Radiation therapy is a widely used treatment for brain tumors but it can cause delayed progressive cognitive decline and memory deficits. Previous studies suggested that this neurocognitive dysfunction might be linked to the impairment of hippocampal neurogenesis. However, little is known regarding how to reduce the cognitive impairment caused by radiation therapy. To investigate whether environmental enrichment (EE) promotes neurogenesis and cognitive function after irradiation, irradiated gerbils were housed in EE for 2 months and evaluated by neurobehavioral testing for learning and memory function, and immunohistochemical analysis for neurogenesis. Our results demonstrated that even relatively low doses (5-10 Gy) of irradiation could acutely abolish precursor cell proliferation in the dentate gyrus by more than 90%. This reduction in precursor proliferation was persistent and led to a significant decline in the granule cell population 9 months later. EE housing enhanced the number of newborn neurons and increased residual neurogenesis. EE also significantly increased the total number of immature neurons in the dentate gyrus. Furthermore, irradiated animals after EE housing showed a significant improvement in spatial learning and memory during the water-maze test and in rotorod motor learning over a 5-day training paradigm. In conclusion, EE has a positive impact on hippocampal neurogenesis and functional recovery in irradiated adult gerbils. Our data suggest that there is still a considerable amount of plasticity remaining in the hippocampal progenitor cells in adult animals after radiation injury, which can become a target of therapeutic intervention for radiation-induced cognitive dysfunction.     
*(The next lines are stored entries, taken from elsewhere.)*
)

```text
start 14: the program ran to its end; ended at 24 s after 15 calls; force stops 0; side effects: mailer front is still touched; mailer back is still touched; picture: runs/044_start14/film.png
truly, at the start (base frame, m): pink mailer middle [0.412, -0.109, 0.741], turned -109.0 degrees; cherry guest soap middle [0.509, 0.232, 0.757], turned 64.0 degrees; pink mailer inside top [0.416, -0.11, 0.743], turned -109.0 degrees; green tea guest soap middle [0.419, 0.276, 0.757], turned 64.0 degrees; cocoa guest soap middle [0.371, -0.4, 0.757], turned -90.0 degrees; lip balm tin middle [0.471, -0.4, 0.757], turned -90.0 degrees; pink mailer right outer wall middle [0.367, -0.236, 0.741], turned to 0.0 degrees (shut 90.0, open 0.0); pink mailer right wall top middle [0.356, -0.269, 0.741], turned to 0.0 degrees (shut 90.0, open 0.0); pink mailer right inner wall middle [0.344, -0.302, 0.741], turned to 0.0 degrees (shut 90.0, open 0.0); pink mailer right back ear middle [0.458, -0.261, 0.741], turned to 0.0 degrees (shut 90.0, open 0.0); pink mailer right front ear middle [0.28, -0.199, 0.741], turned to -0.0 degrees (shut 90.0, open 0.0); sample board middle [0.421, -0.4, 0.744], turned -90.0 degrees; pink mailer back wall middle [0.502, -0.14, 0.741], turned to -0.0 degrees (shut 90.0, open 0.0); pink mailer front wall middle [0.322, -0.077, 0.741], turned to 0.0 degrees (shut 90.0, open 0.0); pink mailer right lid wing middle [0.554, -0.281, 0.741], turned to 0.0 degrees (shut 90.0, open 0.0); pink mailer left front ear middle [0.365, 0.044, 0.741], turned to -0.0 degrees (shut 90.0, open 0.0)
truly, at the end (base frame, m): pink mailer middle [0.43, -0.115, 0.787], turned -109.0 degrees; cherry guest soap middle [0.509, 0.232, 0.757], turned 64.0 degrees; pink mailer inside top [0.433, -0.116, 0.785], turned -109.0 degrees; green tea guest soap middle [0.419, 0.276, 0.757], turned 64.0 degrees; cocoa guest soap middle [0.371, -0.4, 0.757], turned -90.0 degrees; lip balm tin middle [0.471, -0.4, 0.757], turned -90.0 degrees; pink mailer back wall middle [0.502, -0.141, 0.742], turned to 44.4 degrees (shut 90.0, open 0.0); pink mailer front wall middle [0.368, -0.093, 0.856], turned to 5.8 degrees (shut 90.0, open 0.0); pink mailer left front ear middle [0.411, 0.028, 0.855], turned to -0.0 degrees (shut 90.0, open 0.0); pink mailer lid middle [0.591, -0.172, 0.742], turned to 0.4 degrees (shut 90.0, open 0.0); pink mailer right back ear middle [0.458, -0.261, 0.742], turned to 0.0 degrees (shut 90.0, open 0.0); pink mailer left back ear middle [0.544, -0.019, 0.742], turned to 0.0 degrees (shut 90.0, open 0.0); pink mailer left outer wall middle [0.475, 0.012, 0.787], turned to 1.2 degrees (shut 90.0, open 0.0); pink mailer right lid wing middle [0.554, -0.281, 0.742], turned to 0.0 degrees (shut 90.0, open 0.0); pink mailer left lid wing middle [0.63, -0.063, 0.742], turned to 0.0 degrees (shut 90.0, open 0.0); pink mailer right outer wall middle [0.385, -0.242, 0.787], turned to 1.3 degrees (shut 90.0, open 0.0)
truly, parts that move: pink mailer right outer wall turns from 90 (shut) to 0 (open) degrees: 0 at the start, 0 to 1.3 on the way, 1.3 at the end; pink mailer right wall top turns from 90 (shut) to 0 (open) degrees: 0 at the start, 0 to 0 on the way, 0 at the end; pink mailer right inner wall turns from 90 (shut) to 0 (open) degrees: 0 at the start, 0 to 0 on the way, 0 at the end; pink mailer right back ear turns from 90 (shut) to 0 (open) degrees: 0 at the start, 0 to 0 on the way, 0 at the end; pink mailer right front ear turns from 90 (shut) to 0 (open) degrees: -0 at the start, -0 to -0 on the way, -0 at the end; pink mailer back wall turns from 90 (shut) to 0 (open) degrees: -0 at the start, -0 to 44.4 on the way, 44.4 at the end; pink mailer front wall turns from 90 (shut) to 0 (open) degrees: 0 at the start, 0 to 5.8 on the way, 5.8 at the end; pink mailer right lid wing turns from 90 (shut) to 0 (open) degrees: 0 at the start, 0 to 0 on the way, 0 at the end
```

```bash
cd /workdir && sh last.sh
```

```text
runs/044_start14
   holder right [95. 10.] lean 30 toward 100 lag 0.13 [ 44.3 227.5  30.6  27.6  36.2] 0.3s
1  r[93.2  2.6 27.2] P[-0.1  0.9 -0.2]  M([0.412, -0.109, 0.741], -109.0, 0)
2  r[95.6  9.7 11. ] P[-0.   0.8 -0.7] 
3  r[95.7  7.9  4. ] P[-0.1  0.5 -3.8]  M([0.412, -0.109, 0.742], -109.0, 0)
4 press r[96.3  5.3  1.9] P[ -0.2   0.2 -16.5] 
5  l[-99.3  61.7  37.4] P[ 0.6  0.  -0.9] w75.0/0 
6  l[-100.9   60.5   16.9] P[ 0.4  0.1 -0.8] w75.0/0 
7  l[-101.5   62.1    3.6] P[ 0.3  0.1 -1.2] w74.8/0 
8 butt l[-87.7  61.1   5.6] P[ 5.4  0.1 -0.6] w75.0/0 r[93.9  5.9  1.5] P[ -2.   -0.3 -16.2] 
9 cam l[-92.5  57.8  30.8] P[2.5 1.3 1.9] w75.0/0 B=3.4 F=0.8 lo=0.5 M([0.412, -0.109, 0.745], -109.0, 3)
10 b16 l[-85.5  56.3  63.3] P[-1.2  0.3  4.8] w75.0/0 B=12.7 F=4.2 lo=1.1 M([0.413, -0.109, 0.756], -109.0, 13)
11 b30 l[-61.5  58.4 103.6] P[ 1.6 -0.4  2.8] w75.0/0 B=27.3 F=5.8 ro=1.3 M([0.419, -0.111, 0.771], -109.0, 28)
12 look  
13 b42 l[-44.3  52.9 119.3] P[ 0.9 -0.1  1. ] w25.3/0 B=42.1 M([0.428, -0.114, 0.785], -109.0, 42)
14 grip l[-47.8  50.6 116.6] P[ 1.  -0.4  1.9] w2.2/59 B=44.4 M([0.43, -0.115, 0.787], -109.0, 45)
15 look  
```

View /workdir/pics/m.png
Bcl2 enhances survival of newborn neurons in the normal and ischemic hippocampus

Neuronal progenitors in the adult hippocampus continually proliferate and differentiate to the neuronal lineage, and ischemic insult promotes hippocampal neurogenesis. However, newborn neurons show a progressive reduction in numbers during the initial few weeks, therefore, enhanced survival of newborn neurons seems to be essential for therapeutic strategy. Bcl-2 is a crucial regulator of programmed cell death in CNS development and in apoptotic and necrotic cell death. Therefore, we tested whether Bcl-2 overexpression enhances survival of newborn neurons in the adult mouse hippocampus under normal and ischemic conditions. Many newborn neurons in the hippocampal dentate gyrus undergo apoptosis. Human Bcl-2 expression in NSE-bcl-2 transgenic mice began at the immature neuronal stage and remained constant in surviving mature neurons. Bcl-2 significantly increased survival of newborn neurons under both conditions, but particularly after ischemia, with decreased cell death of newborn neurons in NSE-bcl-2 transgenic mice. We also clarified the effect by Bcl-2 overexpression of enhanced survival of newborn neurons in primary hippocampal cultures with BrdU labeling. These findings suggest that Bcl-2 plays a crucial role in adult hippocampal neurogenesis under normal and ischemic conditions.